The root cause of having soft-handover in CDMA systems is that, in CDMA, each channel is an interference to other channels, therefore transmit power control is key to maximize system capacity. Especially at cell edge, a high transmission power could block other UEs from accessing the network. Here is where soft-handover can play its part. It allows transmission on different links therefore adds Rx diversity gain. During soft-handover, two NodeBs transmit/receive the same date stream on different physical channels. The data from different active set will be combined at UE (downlink) or at RNC (uplink). As such, the bit stream can be decoded much more reliably than if only one NodeB were transmitting/receiving. In other words, without soft-handover, to achieve the same SINR, higher power is required from a NodeB or from UE, which is undesirable.

In LTE, due to the orthogonal on both downlink and uplink within a cell, power control is not as important as in 3G. Therefore, soft-handover can be dropped from the system design without having much penalty to the system performance. This reduces network architecture complexity.

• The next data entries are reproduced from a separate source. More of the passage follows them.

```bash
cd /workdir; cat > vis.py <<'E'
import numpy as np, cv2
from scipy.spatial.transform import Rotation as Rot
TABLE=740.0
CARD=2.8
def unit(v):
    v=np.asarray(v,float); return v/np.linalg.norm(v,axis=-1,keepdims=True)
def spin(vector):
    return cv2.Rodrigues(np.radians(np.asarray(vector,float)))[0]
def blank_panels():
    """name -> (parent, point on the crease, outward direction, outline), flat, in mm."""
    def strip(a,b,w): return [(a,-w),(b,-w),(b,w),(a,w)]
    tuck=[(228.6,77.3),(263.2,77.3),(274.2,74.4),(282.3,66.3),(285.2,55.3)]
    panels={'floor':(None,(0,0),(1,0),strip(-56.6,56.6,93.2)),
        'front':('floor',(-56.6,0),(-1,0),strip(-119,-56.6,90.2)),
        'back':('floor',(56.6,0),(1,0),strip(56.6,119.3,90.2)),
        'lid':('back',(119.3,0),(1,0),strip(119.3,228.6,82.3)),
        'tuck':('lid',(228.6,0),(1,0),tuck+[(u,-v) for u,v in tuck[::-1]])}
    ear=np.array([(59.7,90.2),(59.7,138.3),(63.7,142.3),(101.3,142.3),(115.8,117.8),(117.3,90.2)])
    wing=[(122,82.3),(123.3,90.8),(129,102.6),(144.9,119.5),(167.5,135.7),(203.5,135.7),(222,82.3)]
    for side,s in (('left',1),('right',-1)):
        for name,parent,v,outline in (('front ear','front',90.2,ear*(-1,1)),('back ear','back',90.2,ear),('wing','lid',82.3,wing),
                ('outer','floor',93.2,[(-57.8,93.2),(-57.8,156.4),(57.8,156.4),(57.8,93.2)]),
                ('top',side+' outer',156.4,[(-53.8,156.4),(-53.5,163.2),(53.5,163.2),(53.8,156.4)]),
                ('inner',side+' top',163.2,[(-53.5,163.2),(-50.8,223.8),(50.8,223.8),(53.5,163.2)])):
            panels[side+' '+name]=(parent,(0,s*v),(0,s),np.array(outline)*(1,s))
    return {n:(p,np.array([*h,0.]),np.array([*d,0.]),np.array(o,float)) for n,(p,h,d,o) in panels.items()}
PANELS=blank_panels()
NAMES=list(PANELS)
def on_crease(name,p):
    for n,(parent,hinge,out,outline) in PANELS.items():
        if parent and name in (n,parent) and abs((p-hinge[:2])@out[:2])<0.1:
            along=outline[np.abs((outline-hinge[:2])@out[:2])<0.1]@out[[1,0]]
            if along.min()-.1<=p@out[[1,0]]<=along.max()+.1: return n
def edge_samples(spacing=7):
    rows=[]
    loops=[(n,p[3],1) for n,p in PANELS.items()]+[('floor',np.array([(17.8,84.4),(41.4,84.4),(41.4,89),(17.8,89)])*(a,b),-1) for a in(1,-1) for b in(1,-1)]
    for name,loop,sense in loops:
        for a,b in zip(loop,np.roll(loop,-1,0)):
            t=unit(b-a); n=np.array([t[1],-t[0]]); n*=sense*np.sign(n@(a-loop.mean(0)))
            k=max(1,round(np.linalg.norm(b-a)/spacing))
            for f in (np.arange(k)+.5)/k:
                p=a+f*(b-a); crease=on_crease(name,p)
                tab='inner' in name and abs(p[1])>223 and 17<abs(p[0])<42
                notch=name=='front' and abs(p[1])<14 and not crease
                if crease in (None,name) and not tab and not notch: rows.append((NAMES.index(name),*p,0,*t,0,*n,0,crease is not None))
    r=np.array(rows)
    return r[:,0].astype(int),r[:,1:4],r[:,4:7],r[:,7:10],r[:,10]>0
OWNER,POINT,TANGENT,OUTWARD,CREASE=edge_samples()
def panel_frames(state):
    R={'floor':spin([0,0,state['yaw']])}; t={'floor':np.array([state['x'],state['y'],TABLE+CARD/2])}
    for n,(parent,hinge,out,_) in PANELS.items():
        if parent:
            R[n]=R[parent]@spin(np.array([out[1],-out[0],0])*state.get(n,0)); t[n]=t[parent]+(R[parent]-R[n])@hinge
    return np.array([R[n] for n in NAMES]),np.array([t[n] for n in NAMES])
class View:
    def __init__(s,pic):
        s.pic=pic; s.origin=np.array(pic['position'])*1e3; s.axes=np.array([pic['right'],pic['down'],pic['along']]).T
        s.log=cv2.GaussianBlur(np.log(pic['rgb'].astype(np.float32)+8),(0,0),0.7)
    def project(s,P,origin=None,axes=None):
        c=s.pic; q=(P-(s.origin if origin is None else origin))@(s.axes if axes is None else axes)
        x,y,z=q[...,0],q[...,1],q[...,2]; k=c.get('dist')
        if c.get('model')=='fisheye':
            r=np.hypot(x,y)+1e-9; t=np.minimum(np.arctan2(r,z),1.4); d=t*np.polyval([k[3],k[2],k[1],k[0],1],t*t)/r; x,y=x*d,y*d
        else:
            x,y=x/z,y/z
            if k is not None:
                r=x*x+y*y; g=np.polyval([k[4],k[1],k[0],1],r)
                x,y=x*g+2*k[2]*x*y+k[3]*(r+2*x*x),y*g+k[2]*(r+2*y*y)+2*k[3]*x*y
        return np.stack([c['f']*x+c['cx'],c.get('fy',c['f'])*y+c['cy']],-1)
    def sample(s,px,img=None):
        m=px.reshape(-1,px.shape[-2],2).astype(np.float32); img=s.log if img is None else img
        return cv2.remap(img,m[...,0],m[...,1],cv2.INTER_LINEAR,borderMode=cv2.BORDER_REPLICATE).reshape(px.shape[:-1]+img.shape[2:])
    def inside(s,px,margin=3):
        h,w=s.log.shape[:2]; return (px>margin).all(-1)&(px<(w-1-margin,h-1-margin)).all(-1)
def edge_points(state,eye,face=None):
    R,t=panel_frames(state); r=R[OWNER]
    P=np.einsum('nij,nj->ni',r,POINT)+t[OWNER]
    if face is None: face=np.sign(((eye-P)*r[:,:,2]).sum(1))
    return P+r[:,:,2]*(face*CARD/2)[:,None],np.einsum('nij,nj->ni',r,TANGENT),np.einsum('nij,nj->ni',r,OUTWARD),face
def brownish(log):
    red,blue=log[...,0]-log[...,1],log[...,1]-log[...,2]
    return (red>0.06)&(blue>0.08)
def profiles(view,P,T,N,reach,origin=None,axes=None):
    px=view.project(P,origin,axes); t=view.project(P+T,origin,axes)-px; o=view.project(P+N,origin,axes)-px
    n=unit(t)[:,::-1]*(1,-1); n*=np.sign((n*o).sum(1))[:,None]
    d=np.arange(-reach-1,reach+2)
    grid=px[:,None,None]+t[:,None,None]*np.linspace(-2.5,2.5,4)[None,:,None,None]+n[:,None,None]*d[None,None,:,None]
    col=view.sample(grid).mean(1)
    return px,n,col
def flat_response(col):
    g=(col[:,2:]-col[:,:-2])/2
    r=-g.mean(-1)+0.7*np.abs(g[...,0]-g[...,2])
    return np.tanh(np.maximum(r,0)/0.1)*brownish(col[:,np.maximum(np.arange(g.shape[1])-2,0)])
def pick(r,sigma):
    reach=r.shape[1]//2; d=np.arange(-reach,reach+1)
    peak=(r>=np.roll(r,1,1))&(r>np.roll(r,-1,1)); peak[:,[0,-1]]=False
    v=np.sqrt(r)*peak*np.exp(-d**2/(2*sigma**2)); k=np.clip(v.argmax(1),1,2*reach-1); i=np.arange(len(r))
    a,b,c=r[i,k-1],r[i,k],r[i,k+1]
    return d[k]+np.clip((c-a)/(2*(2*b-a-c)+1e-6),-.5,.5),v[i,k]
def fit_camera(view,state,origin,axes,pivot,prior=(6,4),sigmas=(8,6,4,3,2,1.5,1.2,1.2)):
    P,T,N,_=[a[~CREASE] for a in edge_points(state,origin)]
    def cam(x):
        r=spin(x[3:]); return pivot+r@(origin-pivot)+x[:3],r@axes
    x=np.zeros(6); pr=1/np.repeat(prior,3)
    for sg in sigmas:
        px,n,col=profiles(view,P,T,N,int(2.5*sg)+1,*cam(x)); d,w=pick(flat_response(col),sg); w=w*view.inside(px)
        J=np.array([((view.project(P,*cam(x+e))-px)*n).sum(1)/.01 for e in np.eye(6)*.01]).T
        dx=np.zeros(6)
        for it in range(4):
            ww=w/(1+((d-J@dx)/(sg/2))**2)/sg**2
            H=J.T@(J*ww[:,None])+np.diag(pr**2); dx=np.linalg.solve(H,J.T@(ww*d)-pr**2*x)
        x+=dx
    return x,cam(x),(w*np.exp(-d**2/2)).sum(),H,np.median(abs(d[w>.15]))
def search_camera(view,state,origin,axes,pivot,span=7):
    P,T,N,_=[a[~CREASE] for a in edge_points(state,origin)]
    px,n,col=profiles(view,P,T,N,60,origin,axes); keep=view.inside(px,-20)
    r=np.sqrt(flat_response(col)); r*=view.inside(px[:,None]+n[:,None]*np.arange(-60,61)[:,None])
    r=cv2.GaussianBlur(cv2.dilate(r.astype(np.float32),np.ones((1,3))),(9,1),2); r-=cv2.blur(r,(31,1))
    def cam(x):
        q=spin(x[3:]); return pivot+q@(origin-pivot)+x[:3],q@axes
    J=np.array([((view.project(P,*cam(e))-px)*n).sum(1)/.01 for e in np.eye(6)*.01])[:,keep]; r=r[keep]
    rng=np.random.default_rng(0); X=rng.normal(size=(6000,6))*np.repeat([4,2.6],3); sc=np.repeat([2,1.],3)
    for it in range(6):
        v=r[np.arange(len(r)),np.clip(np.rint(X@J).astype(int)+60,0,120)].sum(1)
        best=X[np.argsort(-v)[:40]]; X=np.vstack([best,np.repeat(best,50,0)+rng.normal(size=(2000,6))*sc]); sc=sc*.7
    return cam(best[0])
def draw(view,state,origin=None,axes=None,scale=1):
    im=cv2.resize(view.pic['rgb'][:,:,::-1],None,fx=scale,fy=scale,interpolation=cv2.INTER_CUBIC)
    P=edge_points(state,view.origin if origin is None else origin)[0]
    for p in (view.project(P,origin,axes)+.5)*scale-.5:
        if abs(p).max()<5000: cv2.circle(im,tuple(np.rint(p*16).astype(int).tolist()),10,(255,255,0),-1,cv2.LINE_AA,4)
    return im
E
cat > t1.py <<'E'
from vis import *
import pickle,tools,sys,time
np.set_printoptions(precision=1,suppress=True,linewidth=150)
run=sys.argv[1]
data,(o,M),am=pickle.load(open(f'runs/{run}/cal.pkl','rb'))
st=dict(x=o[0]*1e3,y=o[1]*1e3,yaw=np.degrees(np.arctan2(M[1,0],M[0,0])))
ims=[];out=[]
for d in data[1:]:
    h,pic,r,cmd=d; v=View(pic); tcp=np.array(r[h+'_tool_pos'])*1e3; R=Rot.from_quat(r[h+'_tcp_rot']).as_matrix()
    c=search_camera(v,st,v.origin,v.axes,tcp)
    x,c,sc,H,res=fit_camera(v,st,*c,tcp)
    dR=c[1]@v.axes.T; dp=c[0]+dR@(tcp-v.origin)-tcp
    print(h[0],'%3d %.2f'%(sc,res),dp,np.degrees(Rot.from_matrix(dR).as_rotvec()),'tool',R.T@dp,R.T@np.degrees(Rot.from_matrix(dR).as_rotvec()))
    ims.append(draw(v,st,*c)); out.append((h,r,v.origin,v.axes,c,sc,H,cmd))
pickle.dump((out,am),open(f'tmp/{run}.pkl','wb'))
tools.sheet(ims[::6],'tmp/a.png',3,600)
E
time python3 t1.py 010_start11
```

To support soft-handover, Iur is mandatory in case of different NodeBs involved in the soft handover are not controlled by the same RNC. In this case, the SRNC will be responsible to combine the data flow and DRNC only controls the NodeB involved in the soft-handover. The cost of having an Iur interface is significant especially if operators have multi-vendors RNC. 3GPP removed RNC node from E-UTRAN therefore simplified the architecture. There is however a X2 interface, which is similar to Iur but not the same. X2 can be used to forward packets in case of a handover simply for lossless mobility. But unlike an Iur interface, which have to support much more complex signalling, the X2 is a lot simpler.